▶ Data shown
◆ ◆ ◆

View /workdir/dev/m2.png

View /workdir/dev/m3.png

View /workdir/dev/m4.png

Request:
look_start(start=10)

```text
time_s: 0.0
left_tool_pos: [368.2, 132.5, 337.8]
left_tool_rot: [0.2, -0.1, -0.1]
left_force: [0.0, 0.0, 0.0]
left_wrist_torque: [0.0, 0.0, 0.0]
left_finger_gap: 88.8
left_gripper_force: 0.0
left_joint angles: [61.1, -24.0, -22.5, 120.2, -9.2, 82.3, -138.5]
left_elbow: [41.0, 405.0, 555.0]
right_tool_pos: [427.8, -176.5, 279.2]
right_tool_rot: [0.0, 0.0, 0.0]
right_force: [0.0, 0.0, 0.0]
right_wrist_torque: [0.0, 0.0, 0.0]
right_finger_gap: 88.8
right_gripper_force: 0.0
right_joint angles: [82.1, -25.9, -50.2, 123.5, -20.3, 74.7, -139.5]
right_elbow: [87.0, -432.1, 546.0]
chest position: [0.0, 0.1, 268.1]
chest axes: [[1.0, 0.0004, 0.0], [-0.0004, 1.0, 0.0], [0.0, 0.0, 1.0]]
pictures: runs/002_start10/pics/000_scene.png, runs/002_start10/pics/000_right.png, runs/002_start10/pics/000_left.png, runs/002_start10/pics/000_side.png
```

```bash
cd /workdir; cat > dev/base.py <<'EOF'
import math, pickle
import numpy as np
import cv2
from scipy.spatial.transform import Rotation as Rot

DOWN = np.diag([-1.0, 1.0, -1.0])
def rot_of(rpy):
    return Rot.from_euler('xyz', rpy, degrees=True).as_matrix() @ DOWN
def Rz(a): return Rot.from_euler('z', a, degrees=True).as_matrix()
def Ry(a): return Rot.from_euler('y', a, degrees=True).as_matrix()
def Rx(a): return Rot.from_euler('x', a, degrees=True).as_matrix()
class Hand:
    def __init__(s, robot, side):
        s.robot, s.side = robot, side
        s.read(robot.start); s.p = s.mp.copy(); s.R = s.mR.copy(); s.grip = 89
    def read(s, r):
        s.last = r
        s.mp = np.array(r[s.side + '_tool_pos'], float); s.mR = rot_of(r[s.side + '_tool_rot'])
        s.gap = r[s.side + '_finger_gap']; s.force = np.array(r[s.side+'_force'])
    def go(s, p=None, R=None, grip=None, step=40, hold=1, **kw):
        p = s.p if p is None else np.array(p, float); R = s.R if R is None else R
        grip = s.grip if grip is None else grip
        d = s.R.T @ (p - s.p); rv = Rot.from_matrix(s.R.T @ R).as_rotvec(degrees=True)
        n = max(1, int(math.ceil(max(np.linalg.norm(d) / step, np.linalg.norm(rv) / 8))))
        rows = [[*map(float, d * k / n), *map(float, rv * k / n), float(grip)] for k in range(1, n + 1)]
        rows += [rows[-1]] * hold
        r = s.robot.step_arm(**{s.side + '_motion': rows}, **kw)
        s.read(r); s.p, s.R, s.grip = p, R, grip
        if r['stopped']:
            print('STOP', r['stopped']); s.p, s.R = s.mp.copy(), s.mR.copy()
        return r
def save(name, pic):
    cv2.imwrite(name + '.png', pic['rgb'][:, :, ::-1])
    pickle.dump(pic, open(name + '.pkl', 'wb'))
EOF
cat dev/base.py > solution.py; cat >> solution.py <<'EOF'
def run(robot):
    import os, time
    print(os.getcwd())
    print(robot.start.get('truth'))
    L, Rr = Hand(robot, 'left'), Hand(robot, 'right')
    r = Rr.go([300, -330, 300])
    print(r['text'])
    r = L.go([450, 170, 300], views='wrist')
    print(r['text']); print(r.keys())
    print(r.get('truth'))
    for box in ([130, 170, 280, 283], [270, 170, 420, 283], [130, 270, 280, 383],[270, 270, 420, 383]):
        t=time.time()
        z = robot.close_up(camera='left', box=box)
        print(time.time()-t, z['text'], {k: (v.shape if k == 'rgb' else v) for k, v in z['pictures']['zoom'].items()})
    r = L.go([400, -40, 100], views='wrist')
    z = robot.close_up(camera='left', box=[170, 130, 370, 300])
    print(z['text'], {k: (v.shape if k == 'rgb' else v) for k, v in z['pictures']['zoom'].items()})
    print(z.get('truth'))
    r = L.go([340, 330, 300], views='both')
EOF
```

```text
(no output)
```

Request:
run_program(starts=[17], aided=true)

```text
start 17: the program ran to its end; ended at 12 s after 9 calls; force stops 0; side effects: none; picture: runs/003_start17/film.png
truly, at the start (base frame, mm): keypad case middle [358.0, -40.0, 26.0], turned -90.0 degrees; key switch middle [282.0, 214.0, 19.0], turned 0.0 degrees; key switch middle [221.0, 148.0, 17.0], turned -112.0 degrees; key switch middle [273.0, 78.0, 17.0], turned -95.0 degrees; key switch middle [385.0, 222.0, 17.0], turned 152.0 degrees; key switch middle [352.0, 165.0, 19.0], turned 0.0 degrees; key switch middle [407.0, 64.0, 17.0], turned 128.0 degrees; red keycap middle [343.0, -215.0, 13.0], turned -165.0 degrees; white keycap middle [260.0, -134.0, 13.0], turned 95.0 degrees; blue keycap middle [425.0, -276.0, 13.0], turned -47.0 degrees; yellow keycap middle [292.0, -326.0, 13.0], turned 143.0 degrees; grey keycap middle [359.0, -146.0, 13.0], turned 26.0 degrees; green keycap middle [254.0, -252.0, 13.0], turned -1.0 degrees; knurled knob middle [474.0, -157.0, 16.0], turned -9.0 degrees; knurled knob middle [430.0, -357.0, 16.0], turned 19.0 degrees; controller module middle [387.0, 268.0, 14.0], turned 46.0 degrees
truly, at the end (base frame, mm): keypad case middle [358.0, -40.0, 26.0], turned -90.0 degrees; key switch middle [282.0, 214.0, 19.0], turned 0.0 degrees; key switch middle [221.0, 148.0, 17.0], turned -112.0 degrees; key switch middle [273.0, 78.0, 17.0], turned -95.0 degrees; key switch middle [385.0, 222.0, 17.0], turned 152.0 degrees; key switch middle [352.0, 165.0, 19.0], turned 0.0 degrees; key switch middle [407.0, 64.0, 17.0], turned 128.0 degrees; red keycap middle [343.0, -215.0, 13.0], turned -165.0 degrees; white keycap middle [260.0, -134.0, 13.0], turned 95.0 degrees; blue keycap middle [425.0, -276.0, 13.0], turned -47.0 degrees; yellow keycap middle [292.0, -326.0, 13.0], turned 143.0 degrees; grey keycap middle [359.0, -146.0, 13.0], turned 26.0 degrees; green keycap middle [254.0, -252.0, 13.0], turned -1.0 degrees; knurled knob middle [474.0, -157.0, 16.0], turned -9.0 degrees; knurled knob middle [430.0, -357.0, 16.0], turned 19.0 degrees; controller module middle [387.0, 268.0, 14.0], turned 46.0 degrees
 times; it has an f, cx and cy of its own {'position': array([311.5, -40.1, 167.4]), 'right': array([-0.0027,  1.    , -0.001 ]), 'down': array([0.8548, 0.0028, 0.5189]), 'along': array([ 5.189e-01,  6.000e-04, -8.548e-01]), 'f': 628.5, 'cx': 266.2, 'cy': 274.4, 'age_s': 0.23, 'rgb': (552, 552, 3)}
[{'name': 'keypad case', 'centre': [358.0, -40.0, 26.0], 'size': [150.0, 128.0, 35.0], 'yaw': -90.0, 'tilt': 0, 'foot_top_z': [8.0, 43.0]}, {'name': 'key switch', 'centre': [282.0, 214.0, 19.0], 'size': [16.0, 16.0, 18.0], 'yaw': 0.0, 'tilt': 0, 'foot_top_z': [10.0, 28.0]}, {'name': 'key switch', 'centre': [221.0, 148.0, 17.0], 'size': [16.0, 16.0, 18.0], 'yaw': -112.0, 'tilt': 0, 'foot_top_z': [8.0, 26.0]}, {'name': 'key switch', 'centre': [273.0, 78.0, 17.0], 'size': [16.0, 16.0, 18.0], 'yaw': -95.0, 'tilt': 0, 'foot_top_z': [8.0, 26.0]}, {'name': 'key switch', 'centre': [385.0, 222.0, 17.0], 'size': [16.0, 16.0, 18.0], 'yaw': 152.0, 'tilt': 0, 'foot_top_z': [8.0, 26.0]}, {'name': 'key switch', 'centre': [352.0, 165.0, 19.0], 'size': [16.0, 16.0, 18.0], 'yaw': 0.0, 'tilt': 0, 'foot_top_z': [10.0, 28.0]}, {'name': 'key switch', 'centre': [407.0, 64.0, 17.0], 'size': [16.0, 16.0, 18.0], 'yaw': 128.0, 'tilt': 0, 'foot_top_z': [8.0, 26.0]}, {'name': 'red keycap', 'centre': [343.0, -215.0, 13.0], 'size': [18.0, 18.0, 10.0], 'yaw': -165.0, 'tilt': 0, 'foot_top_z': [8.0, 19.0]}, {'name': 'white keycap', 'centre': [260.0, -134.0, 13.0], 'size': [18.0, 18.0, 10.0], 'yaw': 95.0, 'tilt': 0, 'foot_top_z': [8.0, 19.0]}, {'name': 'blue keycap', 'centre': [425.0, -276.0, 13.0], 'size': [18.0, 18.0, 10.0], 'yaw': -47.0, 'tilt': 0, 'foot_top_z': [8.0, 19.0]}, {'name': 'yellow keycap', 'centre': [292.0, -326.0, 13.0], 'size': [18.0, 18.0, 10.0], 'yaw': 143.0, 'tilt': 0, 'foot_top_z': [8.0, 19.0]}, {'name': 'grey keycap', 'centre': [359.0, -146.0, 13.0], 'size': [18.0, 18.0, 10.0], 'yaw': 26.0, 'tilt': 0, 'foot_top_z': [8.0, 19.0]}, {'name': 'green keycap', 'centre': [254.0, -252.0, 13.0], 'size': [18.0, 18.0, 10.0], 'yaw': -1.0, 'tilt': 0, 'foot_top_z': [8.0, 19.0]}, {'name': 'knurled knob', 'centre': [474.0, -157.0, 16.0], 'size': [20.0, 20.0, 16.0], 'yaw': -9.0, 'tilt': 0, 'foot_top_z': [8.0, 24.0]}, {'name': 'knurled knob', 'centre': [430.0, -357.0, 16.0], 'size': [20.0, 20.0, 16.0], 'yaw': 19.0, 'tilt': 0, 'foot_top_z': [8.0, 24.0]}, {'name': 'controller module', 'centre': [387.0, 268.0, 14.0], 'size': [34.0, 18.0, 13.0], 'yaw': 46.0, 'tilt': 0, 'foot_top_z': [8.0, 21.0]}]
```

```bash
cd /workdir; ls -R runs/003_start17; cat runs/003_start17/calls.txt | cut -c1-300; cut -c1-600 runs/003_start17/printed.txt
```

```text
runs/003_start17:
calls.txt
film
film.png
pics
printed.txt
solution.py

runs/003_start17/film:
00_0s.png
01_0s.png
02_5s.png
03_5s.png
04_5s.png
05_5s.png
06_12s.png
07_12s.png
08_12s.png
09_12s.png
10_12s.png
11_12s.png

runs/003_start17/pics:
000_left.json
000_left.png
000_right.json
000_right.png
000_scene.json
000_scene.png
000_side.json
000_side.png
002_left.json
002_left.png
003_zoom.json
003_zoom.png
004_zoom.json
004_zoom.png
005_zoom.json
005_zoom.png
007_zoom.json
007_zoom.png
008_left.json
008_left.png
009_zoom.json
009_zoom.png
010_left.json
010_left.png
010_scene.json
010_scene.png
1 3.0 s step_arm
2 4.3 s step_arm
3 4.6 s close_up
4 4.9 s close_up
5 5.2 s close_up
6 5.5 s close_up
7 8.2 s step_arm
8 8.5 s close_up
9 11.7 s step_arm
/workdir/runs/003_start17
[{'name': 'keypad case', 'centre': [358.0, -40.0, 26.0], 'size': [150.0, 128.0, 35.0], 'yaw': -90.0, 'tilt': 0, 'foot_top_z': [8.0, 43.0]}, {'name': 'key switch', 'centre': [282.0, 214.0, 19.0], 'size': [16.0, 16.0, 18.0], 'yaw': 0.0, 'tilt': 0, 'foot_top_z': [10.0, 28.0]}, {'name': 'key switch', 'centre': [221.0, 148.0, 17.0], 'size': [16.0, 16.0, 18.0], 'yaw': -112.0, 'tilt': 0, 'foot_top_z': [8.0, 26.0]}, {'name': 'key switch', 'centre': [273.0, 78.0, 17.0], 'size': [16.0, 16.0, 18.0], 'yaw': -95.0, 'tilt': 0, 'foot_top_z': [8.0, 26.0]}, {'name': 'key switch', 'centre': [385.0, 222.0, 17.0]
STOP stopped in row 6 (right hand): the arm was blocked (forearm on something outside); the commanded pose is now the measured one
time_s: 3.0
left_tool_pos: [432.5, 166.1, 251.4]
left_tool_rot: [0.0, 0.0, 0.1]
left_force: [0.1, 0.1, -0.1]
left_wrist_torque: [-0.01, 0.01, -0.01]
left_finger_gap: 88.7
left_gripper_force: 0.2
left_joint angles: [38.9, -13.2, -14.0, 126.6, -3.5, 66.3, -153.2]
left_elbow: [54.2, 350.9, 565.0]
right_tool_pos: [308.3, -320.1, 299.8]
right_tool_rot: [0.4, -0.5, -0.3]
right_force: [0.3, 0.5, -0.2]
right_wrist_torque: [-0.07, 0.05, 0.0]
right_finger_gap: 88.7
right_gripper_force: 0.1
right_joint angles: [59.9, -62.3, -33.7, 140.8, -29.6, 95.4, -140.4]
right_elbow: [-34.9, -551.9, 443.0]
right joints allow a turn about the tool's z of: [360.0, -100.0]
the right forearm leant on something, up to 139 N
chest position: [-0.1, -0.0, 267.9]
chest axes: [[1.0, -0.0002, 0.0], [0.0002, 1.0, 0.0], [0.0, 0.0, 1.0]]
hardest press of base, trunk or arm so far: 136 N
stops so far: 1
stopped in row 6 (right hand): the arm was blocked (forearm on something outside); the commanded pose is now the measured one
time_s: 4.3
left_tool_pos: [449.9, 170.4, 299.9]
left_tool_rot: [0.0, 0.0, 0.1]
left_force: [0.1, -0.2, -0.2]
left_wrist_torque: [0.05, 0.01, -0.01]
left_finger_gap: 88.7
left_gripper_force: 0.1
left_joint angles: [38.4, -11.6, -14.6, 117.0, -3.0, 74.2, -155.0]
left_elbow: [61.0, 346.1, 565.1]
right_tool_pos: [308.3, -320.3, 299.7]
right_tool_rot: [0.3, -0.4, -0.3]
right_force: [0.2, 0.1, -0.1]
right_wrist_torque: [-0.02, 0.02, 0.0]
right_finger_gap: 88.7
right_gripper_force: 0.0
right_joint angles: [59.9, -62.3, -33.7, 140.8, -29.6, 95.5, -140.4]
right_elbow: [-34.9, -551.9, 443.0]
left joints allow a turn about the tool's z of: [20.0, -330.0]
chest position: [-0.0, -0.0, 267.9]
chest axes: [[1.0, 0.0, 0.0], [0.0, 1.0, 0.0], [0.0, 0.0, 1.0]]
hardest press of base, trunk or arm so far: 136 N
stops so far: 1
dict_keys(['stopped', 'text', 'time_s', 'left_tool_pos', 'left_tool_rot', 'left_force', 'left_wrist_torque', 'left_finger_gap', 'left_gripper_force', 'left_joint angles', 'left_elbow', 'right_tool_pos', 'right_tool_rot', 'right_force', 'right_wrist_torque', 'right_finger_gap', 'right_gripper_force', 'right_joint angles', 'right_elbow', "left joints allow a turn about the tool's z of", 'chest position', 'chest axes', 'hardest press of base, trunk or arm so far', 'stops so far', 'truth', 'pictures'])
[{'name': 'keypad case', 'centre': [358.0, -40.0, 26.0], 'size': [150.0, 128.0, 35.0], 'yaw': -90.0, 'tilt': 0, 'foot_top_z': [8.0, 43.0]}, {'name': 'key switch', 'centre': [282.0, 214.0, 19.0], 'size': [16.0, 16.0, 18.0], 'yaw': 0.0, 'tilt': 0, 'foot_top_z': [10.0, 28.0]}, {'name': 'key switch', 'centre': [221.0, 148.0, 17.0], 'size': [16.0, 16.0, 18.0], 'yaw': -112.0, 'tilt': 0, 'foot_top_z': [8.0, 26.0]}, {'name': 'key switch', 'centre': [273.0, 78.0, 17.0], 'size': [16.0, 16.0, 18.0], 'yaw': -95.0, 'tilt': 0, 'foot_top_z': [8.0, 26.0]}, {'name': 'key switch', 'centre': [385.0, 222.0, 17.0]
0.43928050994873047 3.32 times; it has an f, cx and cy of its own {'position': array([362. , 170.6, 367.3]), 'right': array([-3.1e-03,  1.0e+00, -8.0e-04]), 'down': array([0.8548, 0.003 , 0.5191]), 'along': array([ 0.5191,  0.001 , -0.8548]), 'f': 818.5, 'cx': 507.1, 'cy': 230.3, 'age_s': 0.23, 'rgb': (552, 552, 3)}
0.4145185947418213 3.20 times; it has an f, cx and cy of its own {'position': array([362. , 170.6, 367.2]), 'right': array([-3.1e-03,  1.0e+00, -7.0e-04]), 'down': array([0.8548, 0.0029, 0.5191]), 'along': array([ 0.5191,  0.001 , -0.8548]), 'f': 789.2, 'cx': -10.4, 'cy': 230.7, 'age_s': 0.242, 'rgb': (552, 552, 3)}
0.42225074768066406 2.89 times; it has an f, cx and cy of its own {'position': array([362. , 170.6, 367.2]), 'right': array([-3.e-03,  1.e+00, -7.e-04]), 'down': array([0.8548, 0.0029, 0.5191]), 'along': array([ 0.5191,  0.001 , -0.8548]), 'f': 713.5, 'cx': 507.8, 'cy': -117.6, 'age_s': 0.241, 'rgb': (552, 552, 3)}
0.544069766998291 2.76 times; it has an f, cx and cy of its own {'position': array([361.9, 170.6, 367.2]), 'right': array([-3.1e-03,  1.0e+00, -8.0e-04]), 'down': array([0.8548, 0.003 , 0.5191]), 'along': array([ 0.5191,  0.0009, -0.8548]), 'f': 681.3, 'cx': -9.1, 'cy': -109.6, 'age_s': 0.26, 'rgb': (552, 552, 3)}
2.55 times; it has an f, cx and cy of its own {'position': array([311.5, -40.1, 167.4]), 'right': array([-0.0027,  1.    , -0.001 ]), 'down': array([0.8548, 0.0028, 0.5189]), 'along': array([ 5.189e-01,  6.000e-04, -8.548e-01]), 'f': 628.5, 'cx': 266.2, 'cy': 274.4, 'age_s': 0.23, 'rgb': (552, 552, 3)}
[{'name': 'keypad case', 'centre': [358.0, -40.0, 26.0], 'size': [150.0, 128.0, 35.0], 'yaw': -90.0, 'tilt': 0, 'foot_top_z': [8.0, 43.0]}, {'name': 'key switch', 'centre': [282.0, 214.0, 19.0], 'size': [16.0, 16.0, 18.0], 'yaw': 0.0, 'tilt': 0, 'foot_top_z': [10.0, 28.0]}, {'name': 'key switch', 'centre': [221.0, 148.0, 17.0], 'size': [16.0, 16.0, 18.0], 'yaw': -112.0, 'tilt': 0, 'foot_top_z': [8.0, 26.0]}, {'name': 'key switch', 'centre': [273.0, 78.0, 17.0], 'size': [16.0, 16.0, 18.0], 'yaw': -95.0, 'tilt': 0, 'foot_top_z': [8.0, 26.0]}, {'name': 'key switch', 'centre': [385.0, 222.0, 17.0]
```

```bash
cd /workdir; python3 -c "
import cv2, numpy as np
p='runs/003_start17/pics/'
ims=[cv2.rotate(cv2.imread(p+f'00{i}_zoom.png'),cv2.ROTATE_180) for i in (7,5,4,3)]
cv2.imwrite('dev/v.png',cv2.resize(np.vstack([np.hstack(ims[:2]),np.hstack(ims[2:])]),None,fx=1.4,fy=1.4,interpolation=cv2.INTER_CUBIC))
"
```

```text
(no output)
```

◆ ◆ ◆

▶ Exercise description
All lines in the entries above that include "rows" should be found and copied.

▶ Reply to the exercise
        rows = [[*map(float, d * k / n), *map(float, rv * k / n), float(grip)] for k in range(1, n + 1)]
        rows += [rows[-1]] * hold
        r = s.robot.step_arm(**{s.side + '_motion': rows}, **kw)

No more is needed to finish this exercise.